With only plane display, the difficulty to represent and understand complex 3D shapes, proportion interpretation, the human scale, and the observer’s fixed angle of vision have been described by Landsdown [12]. Creating sketches directly in 3D in VR opens up a new dimension in the application of sketching in architectural co-design. The main complexity with GUI arises in 3D interaction due to that 3D data need to be supplied via abstract 2D interfaces. This complexity make creative thinking more difficult. Structured interaction of the mouse with menus forces the user to make premature decisions, demanding more accuracy compared to pen-on-paper techniques. These difficulties distance an architect from creative task.

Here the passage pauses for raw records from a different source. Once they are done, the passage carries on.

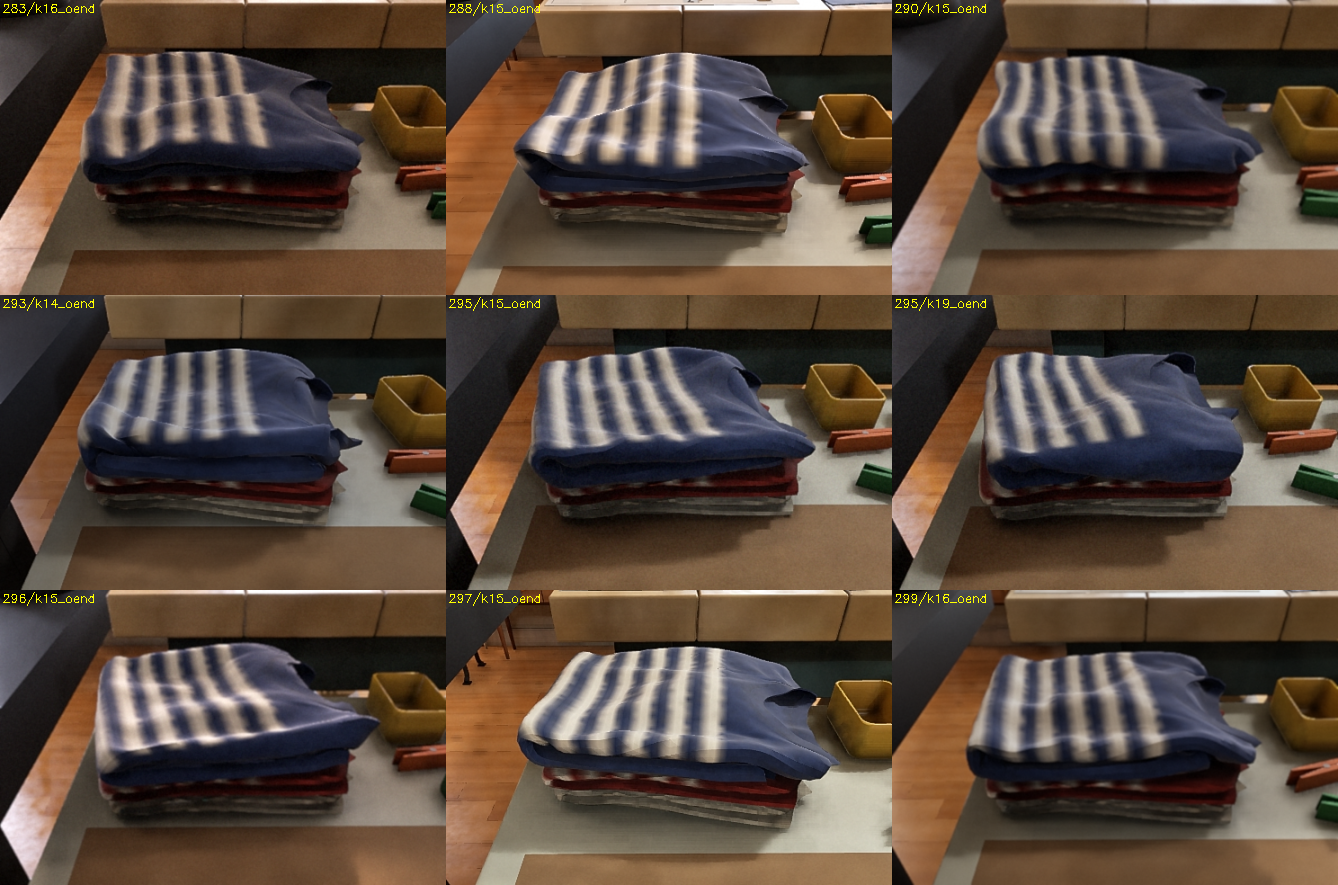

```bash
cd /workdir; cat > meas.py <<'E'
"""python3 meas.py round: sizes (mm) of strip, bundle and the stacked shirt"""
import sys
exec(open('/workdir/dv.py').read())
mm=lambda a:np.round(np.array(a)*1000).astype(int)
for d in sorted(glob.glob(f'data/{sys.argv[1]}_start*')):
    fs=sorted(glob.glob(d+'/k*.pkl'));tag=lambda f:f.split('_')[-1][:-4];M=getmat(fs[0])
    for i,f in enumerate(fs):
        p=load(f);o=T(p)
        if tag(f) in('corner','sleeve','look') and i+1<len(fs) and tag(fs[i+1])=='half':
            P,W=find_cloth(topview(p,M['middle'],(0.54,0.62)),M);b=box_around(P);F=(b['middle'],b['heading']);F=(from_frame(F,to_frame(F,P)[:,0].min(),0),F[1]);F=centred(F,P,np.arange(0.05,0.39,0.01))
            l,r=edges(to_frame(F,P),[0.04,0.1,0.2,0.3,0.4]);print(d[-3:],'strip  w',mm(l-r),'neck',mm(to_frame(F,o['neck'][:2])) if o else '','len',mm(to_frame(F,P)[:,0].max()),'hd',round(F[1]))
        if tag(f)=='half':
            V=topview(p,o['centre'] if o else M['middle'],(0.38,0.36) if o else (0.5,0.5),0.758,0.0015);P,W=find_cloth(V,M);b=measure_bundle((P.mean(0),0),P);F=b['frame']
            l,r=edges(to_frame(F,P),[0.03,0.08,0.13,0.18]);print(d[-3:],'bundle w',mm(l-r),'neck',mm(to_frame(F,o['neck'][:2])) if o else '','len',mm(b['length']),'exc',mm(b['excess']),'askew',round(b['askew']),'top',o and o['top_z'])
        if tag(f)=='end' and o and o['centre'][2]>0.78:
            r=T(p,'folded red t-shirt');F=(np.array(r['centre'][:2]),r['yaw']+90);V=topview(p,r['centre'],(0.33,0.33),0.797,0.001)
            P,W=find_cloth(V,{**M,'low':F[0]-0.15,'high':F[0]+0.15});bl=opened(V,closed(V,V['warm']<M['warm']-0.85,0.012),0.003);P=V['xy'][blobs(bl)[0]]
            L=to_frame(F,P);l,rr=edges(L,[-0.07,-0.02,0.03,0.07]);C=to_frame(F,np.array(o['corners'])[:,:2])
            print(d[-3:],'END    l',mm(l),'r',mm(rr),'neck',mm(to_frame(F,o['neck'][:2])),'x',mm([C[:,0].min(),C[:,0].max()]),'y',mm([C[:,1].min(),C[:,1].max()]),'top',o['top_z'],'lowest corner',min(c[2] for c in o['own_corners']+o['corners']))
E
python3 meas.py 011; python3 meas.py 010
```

The importance of sketching has been shown in several studies suggesting that different characteristic like ambiguity, abstraction or inaccuracy help architect in the conceptual design [13,14,15]. Sketches provide a medium of freedom with a flexible degree of abstraction, allowing multiple readings and interpretations.

Hyves-3D is an omnidirectional immersive concept for co-design in architecture [16,17,18]. Users are situated into 360° screen. They watch a display showing a 3D virtual environment. Hyve-3D is designed for local and remote collaboration. Users can be in the same room, or interconnected across the globe, in full-scale and real-time (Fig. 7).

Fig. 7.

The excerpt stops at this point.